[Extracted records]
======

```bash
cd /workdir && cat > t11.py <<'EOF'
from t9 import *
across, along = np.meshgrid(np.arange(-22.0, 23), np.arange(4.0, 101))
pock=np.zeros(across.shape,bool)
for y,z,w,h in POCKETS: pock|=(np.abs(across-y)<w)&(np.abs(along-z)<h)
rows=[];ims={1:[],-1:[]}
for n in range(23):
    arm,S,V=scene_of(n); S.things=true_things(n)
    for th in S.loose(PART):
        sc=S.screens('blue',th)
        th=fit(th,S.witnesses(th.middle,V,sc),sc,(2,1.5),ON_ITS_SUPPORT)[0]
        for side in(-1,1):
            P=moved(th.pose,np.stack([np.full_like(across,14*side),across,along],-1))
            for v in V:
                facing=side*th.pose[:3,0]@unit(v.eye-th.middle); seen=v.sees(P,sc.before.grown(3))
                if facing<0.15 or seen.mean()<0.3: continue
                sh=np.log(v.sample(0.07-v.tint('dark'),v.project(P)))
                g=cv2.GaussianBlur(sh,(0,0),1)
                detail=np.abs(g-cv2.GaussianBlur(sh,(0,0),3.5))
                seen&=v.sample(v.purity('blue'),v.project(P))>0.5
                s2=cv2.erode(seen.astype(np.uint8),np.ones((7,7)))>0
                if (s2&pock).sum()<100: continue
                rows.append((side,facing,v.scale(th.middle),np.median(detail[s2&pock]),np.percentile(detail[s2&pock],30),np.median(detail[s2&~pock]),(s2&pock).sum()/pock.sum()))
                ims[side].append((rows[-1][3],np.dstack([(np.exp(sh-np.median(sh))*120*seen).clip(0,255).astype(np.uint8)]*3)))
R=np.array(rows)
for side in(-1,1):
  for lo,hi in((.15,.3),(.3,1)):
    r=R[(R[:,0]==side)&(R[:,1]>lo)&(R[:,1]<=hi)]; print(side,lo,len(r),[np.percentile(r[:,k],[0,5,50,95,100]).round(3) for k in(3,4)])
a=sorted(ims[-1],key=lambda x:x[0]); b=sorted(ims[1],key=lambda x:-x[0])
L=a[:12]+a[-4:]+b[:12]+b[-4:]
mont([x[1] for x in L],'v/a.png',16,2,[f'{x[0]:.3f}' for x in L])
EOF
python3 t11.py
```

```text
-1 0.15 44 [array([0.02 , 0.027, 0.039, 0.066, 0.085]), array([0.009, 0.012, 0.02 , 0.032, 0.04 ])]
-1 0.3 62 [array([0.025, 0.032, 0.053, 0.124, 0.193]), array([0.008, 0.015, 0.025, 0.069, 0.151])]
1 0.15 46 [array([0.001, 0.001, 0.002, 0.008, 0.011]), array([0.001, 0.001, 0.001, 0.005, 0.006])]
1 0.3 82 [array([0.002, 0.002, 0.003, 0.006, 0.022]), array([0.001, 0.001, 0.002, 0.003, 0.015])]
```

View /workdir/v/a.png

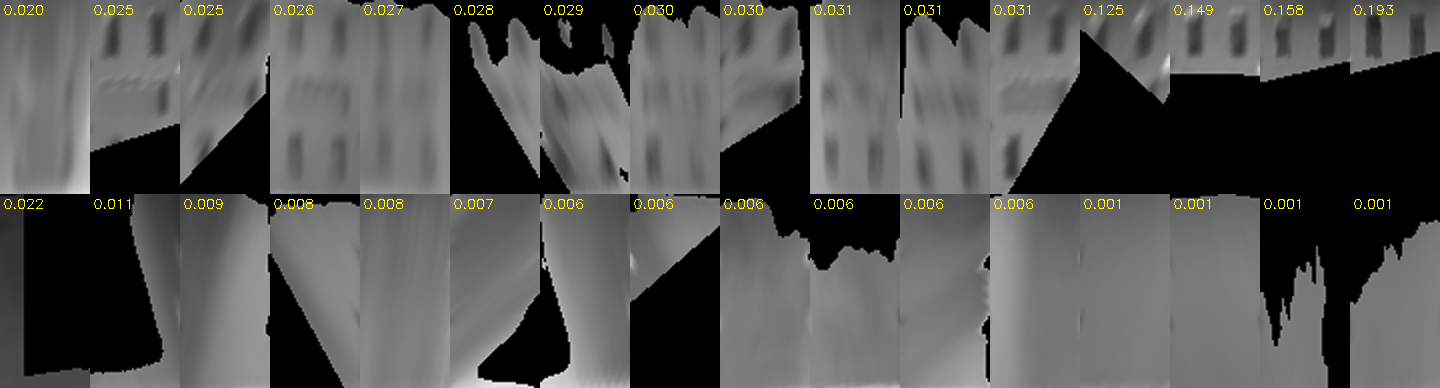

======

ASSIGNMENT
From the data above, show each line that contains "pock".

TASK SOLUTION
pock=np.zeros(across.shape,bool)
for y,z,w,h in POCKETS: pock|=(np.abs(across-y)<w)&(np.abs(along-z)<h)
                if (s2&pock).sum()<100: continue
                rows.append((side,facing,v.scale(th.middle),np.median(detail[s2&pock]),np.percentile(detail[s2&pock],30),np.median(detail[s2&~pock]),(s2&pock).sum()/pock.sum()))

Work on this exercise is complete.